The diagnosis of OVT is a clinical challenge. The most common symptoms reported are fever (80%), abdominal pain(55%), malaise, nausea, vomiting, and rarely, shortness of breath, and a palpable intra-abdominal mass. Our patient did not experience a fever at any point, and abdominal pain had a waxing-waning course. There are a myriad of conditions that can present similarly, including ovarian torsion, tubo-ovarian abscess, pelvic inflammatory disease, puerperal endometritis, appendicitis, inflammatory bowel disease and pyelonephritis [6-8]. The definitive diagnosis required imaging of the ovarian veins. Color Doppler ultrasonography is the most cost-effective, easily available, and safest option. Computerized tomography imaging is the most rapid. Magnetic resonance angiogram has a sensitivity and specificity of almost 100% [9]. The complications of OVT are potentially fatal. Pulmonary embolism can occur in 3%-33% of cases, with mortality up to 4%. OVT can also extend into the inferior vena cava and renal veins. Other rare complications reported are ovarian infarction, ureter obstruction, and kidney rupture [4]. In one study, thrombosis recurred in 9.9% of women, was remote from the original OVT, and was associated with greater mortality [10].

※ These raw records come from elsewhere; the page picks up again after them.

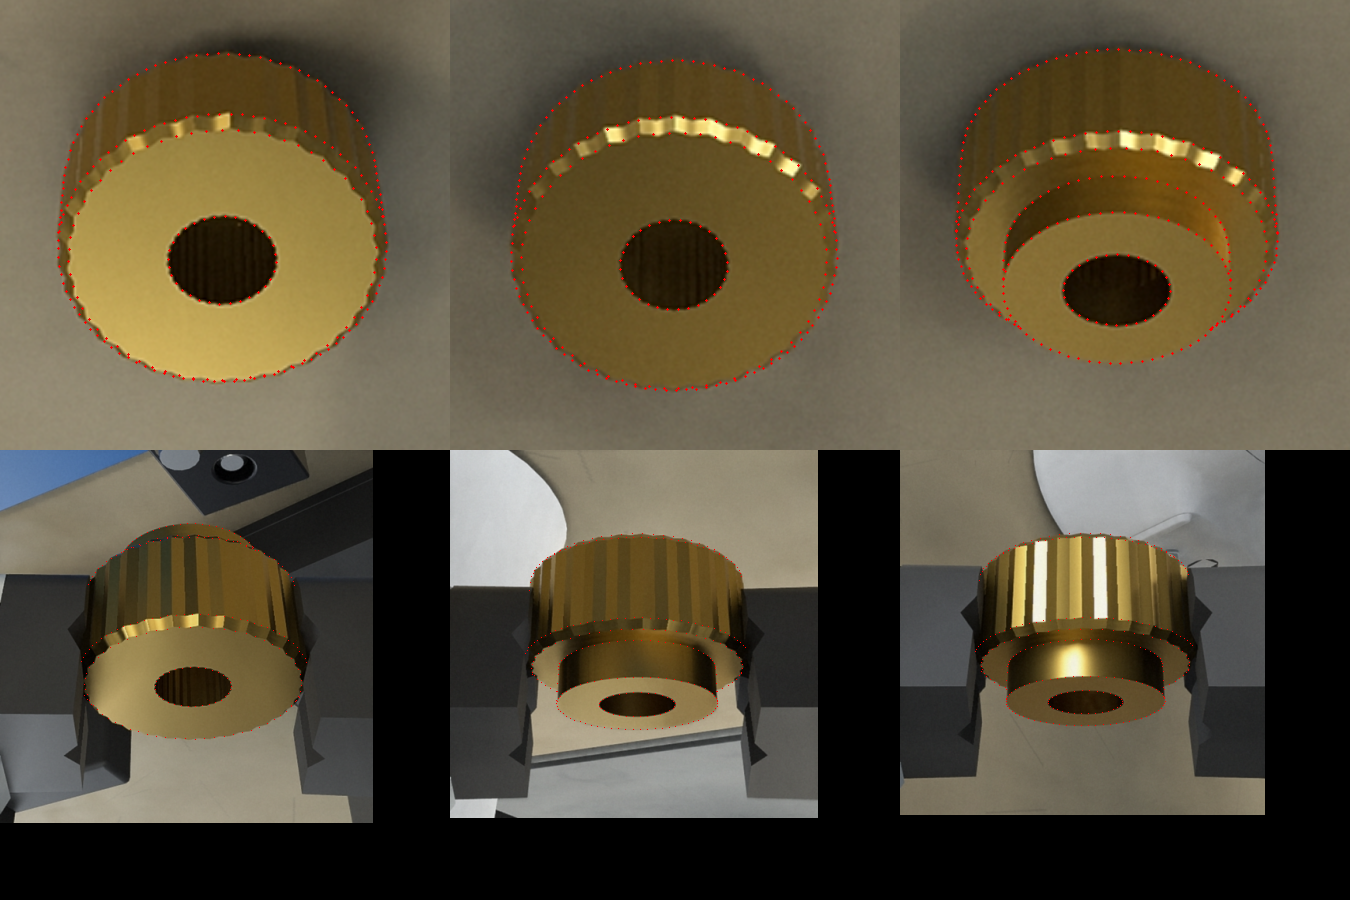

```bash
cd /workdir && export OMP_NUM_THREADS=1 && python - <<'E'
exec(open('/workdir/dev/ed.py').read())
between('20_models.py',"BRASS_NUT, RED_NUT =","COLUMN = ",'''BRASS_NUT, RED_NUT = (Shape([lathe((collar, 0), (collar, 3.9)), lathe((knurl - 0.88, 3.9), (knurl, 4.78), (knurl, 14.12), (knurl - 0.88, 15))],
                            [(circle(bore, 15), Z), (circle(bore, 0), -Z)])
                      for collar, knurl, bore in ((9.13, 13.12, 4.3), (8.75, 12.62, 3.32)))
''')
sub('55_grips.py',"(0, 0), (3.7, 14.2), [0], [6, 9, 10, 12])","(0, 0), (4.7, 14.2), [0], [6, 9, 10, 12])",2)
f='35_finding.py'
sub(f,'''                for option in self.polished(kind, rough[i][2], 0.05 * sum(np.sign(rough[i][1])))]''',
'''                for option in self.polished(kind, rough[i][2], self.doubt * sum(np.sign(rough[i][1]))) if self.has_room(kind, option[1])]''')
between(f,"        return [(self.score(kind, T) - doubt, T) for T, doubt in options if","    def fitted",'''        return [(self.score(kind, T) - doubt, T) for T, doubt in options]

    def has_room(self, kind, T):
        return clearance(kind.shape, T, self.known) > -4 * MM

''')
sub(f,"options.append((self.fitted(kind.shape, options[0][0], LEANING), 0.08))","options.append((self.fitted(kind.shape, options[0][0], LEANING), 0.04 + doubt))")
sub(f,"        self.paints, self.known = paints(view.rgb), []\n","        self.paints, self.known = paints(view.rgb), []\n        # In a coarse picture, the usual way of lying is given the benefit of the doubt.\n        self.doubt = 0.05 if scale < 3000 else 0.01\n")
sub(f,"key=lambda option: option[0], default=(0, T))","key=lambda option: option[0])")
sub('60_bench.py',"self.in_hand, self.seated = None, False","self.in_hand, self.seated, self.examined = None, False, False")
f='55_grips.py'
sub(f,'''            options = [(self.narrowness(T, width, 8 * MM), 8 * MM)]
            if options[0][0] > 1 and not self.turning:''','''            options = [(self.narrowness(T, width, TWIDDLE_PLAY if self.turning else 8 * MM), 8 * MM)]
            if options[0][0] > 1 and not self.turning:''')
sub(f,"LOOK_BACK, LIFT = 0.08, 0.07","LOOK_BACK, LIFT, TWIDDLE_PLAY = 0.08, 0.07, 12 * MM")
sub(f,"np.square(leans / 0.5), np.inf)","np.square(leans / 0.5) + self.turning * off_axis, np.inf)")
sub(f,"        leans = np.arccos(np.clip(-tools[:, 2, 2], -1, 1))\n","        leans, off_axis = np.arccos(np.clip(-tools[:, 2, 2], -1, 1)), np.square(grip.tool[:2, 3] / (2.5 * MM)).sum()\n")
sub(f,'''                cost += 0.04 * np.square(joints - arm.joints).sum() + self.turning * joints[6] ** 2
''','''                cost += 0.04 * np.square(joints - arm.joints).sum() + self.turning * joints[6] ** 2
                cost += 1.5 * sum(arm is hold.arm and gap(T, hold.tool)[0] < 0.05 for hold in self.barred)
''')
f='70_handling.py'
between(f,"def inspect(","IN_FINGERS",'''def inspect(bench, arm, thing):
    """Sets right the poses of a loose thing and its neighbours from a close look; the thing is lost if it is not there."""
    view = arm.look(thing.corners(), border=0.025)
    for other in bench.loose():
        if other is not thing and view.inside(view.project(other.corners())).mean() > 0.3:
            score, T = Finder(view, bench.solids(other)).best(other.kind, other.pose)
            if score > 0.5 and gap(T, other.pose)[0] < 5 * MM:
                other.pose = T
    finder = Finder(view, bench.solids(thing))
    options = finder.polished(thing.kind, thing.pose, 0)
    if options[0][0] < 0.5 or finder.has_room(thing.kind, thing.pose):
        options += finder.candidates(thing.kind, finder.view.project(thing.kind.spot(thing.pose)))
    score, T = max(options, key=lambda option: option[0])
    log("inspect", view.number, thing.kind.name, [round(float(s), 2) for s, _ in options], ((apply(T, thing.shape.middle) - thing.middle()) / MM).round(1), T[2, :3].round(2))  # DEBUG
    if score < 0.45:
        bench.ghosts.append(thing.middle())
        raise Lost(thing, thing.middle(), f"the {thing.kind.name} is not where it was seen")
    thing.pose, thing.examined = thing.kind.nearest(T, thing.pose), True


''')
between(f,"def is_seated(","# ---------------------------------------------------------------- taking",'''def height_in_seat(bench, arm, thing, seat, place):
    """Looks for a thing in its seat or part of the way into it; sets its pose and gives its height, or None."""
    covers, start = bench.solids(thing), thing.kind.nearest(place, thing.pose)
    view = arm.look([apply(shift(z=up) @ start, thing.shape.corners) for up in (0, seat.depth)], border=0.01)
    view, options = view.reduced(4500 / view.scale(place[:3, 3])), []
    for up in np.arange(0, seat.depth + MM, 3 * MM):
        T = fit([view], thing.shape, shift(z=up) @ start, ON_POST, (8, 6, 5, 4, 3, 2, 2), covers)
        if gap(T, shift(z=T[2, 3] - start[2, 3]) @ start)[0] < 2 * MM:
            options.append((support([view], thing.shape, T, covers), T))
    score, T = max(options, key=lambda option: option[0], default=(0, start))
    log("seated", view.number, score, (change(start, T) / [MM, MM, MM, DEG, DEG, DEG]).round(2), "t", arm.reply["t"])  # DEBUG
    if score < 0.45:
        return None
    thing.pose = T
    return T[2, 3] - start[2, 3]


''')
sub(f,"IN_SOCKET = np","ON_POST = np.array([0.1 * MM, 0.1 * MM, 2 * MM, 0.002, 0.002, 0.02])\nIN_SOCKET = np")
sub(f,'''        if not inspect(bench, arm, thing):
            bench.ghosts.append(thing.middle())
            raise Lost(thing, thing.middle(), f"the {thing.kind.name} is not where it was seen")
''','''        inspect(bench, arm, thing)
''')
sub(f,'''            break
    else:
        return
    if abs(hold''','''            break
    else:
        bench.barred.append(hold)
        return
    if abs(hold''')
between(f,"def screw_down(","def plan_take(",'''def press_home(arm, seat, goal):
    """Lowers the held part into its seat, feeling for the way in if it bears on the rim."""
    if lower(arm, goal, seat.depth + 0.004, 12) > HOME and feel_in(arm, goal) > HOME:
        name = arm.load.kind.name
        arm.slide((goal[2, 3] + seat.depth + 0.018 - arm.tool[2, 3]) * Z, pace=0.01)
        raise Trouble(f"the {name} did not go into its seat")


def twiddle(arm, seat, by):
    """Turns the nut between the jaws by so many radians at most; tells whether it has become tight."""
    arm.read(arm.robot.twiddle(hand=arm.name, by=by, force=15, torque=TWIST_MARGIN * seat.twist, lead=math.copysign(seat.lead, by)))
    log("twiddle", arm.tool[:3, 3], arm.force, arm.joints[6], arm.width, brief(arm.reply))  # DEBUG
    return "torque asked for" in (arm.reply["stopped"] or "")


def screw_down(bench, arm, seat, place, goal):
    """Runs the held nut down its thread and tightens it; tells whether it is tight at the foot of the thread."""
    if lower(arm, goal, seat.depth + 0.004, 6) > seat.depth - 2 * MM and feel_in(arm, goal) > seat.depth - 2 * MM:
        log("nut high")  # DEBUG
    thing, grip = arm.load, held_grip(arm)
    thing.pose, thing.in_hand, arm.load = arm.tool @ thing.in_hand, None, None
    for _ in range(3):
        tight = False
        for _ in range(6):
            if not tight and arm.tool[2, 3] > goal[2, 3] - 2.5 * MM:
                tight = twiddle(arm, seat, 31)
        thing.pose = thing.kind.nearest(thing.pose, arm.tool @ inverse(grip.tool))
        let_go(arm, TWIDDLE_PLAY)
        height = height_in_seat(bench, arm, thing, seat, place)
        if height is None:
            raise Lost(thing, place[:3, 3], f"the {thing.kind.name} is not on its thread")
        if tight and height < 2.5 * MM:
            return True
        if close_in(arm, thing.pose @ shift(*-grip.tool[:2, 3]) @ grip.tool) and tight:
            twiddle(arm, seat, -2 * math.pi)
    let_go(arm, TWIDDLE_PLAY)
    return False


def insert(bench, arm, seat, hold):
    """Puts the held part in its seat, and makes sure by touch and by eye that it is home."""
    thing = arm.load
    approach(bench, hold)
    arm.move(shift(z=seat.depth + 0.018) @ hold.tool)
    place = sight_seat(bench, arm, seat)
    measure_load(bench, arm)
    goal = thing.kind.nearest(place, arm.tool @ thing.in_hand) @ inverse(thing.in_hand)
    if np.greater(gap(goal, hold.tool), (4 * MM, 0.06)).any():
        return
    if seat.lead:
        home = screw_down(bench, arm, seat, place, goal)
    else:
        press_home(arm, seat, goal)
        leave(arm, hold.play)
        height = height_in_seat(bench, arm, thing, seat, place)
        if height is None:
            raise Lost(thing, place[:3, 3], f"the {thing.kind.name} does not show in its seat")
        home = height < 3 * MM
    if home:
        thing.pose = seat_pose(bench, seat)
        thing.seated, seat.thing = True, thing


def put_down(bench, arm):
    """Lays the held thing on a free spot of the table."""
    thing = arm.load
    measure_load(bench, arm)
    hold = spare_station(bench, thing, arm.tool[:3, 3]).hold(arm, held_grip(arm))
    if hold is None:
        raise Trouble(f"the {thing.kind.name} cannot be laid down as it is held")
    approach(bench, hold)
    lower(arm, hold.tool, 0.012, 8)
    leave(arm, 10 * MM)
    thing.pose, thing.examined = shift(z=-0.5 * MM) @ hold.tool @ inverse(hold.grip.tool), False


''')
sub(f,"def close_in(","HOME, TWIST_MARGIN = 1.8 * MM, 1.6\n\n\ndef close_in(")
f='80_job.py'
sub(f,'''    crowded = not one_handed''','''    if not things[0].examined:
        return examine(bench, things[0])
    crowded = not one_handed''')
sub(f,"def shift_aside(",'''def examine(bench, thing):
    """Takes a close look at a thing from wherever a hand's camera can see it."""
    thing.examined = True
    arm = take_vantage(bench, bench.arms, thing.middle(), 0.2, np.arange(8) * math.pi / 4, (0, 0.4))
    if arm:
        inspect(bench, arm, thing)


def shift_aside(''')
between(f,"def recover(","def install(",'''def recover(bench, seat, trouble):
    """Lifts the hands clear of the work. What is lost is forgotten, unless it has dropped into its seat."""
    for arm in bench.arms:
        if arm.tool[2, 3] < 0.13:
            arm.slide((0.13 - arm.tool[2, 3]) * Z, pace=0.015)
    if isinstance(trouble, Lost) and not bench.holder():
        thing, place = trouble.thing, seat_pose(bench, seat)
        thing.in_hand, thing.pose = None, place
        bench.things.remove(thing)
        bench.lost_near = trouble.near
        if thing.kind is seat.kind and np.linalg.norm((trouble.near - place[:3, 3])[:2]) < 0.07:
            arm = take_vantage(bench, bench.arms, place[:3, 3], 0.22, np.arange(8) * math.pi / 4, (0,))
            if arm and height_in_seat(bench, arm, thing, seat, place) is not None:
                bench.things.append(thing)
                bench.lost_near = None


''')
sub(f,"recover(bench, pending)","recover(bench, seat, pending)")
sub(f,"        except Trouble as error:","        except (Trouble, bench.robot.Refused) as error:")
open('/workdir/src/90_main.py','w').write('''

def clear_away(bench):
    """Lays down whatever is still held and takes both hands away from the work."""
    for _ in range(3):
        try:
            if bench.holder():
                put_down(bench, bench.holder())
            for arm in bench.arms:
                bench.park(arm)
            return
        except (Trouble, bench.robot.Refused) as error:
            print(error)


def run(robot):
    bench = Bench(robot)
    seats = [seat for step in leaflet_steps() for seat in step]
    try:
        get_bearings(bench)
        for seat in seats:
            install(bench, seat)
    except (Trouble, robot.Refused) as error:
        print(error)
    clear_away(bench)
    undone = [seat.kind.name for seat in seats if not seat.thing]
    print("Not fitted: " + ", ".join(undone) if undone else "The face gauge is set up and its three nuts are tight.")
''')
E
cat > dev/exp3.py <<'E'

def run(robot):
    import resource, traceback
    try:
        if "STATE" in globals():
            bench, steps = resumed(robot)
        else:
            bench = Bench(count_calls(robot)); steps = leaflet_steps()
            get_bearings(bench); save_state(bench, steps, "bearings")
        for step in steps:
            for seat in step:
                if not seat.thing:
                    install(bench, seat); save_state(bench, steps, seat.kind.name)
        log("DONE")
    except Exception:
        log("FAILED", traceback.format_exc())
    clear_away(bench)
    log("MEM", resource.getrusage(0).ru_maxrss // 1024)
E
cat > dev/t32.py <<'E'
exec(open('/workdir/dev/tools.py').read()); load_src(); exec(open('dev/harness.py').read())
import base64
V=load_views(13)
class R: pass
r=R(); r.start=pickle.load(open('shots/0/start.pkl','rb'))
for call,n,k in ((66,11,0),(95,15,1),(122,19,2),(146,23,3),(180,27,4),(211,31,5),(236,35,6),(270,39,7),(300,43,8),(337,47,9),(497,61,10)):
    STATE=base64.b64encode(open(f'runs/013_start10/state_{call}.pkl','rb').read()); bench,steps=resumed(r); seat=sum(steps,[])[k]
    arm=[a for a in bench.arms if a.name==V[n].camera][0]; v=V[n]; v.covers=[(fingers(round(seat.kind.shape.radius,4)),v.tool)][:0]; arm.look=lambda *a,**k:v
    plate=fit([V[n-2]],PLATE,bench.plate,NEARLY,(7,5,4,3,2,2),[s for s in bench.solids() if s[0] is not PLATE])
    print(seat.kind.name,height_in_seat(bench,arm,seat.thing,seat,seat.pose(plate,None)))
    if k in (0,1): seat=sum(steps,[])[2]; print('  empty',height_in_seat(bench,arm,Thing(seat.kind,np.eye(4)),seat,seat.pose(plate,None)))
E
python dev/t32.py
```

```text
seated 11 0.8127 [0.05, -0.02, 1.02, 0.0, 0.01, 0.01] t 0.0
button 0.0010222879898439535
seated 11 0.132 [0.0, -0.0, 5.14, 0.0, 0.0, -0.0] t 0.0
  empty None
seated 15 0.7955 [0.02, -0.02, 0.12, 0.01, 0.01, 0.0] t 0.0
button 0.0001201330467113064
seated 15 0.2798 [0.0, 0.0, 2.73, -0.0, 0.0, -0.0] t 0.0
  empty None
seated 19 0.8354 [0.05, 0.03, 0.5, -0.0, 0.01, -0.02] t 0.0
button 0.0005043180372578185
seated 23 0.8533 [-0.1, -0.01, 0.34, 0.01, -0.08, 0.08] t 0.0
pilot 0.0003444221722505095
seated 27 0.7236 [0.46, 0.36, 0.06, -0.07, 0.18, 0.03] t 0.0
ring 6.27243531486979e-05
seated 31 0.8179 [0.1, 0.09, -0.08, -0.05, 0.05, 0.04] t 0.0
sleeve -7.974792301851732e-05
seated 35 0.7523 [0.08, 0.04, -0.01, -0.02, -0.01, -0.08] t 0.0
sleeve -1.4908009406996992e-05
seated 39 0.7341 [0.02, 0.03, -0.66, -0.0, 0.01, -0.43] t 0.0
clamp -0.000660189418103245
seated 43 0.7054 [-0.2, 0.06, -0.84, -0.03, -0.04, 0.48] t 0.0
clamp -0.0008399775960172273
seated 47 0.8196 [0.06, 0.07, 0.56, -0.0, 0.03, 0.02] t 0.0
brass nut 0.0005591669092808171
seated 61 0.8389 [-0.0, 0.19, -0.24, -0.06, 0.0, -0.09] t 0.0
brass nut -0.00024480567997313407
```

Anticoagulation forms the crux of treatment, however, the agent of choice, dose, and duration of treatment is debatable. Duration of treatment ranges from three to six months among authors and lifelong treatment for hypercoagulable diseases [7]. While some studies advocate the use of Vitamin K antagonists [5], others prefer low molecular weight heparin [11], although one study has demonstrated clot resolution with rivaroxaban [12]. One study showed that the treatment guidelines for lower extremity thrombosis could be extrapolated to OVT [13], and hence, our patient was prescribed apixaban for treatment. In patients who present with fever, we can use beta-lactam with beta-lactamase inhibitors, third-generation cephalosporins, metronidazole, clindamycin or gentamicin, for a period of 2-7 days based on clinical response [11]. We also want to highlight other reports where OVT has been linked to COVID-19 infection [14]. With the ongoing pandemic, the number of such cases is only expected to rise, and OVT should be a part of the differential.

Conclusions

OVT is now being increasingly recognized as a cause of vague abdominal symptoms in puerperal and nonpuerperal females. A high index of suspicion is required to facilitate prompt diagnosis, early treatment and to help reduce morbidity and mortality due to dreadful complications. There is a need for further prospective studies to establish guidelines regarding management.